Cosa faremo senza Emilio Fede dopo vent’anni di TG4?

Non sarà più la stessa cosa senza Emilio Fede. Ci ha abituati a vent’anni di spudorata e onesta faziosità. Non meravigliamoci se il TG4 perderà audience. Chi bersaglieremo adesso con gli immancabili sfottò? Finisce un’epoca, battezzata dal racconto dei primi bombardamenti su Bagdadh nel ’91, quando ancora le reti del Biscione si stavano preparando ad oltranza per entrare nell’olimpo dell’informazione.

Se fosse vivo Jim Henson, autore dei mitici Muppets, gli chiederemmo di realizzare un pupazzo e chiamarlo Emilio. Lo finanzieremmo con una questua tra le casalinghe tele guardone che, negli ultimi decenni, si sono intrattenute con le telenovele di Grecia Colmenares e informate con il tiggì del Fede(le). Perché non mandare in onda una striscia, prima del TG4, sulla falsa riga degli “Sgommati”, con tutti i siparietti e le gaffe che il giornalista ci ha regalato in tutto questo tempo?
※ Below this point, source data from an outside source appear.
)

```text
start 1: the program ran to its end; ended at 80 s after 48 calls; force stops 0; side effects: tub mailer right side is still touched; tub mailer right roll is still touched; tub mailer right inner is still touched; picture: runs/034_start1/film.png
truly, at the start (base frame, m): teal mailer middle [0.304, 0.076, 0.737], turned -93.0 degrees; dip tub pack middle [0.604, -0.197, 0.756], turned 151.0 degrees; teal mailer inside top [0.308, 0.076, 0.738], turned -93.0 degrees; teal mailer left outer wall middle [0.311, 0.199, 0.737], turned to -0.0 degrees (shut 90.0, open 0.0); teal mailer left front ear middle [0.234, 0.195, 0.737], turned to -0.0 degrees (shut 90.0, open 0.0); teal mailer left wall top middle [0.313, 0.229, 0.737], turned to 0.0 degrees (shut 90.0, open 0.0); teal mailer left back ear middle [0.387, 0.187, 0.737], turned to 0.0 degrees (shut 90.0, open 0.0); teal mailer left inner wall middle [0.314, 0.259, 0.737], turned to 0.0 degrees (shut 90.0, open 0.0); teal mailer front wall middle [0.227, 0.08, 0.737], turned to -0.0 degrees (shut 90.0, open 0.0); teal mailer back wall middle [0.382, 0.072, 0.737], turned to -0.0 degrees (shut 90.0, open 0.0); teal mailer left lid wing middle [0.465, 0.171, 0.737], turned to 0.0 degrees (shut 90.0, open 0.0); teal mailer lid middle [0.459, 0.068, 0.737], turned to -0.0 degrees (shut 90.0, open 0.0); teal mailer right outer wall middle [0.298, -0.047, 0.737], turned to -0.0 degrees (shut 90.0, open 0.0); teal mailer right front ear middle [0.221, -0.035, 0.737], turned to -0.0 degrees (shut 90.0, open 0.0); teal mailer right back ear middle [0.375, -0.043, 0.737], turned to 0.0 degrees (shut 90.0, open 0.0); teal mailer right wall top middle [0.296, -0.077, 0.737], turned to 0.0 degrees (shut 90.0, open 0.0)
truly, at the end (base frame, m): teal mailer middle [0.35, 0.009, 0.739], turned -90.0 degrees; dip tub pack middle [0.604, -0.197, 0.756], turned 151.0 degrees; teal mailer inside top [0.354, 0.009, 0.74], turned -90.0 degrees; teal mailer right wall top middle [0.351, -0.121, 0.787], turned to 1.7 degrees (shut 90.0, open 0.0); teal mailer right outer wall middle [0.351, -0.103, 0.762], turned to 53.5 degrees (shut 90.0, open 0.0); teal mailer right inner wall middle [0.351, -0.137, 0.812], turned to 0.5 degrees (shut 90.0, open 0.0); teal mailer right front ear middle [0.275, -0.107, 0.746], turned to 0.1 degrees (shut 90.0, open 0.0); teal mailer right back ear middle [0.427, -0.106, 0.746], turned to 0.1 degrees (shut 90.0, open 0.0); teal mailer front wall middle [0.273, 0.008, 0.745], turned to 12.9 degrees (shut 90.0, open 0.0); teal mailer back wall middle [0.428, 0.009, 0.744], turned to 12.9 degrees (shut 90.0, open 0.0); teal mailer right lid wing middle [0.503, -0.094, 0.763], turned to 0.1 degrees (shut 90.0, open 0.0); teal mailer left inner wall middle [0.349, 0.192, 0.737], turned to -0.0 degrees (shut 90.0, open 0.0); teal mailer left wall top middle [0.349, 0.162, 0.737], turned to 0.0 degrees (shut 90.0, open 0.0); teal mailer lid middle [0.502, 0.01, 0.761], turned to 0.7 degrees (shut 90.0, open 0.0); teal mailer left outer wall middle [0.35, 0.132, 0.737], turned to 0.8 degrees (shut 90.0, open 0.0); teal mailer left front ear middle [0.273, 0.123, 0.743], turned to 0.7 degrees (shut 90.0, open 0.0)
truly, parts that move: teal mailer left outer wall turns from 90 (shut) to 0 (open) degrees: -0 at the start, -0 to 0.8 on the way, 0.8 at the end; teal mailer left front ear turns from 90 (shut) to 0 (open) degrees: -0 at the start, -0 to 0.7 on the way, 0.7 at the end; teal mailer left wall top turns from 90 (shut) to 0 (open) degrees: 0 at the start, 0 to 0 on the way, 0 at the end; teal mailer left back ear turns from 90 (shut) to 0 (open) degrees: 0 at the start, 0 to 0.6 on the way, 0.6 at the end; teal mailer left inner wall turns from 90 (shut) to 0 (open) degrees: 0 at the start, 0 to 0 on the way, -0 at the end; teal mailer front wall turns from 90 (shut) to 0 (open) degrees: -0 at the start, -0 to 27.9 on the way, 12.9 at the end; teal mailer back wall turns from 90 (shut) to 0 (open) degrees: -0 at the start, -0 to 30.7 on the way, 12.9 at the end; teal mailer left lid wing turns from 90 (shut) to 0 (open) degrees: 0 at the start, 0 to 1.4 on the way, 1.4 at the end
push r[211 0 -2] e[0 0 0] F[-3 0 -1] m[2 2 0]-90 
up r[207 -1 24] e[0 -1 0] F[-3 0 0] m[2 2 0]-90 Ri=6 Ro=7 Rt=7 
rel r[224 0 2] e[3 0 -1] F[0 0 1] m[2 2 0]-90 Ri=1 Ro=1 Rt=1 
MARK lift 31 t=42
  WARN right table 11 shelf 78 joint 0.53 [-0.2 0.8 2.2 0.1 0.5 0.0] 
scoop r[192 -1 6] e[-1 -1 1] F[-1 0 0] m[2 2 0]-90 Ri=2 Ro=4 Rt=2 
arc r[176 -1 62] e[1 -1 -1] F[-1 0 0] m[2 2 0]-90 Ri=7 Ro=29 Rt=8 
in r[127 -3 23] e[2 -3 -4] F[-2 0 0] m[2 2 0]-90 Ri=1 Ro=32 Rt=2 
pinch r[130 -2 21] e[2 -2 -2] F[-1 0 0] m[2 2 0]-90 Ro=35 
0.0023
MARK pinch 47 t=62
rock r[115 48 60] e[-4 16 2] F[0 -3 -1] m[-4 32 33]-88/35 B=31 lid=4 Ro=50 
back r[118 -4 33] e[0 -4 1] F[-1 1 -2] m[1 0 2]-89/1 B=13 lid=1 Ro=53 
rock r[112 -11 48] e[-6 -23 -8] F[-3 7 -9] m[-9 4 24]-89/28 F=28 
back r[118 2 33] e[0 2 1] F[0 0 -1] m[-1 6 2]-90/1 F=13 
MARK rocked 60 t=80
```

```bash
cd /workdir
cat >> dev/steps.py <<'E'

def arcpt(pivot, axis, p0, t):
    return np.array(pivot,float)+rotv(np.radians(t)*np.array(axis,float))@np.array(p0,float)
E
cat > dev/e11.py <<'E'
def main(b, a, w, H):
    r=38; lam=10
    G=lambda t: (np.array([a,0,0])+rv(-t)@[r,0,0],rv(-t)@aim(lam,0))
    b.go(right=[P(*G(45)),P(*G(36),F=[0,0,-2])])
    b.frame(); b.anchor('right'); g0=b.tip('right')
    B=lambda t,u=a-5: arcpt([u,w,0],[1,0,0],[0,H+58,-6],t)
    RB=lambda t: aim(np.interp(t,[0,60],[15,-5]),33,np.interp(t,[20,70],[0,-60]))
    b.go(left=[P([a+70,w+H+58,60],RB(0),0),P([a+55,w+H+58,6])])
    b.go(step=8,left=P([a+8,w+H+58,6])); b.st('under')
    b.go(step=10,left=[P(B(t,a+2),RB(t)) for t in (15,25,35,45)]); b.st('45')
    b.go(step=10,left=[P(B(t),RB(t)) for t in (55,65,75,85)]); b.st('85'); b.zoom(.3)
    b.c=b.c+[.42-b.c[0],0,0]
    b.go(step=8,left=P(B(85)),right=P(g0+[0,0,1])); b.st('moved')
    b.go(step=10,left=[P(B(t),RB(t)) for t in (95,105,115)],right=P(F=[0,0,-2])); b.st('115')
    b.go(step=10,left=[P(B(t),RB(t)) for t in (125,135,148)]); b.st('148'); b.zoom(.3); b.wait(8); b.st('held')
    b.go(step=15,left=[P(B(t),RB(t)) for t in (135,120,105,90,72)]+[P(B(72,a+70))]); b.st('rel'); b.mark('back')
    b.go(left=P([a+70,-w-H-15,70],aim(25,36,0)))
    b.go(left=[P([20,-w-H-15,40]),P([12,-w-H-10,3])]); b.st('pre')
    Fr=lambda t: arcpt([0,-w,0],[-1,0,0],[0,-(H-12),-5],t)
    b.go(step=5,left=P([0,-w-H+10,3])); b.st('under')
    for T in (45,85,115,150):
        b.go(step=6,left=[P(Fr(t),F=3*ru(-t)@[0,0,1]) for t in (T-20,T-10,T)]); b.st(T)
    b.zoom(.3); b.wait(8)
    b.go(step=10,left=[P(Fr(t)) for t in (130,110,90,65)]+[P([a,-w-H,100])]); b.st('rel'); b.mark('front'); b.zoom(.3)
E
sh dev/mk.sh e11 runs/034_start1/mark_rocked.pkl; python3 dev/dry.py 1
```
Non si capisce bene cosa sia stata la molla che ha trasformato “la domus” di Cologno Monzese nello spietato buttafuori che non guarda più in faccia nessuno: l’età anagrafica, difficile da nascondere tra colpi bassi di lifting e l’arem delle letterine del telegiornalismo patinato; le bravate dei compagni di merenda Emilio e Lele; le malelingue sulle rubacuori o il malloppo seppellito in Svizzera.

Ad Emilio Fede va riconosciuto un merito, quello di aver navigato il vascello della tv privata allo stesso modo di quella Pubblica, ai tempi in cui in Rai si capiva a colpo d’occhio da che parte stavi. E forse da oggi non lo incroceremo più con gli occhi sbarrati al tavolo da gioco di un casinò, ma nel baretto paesano sottocasa, il posto trash che univa intorno ad un bicchiere di vino i vecchi democristiani nostalgici. Gli stessi che, nella belle epoque radio-televisiva del secolo scorso, se ne andavano su e giù per i corridoi di viale Mazzini a cercare il padrino con cui imparentarsi.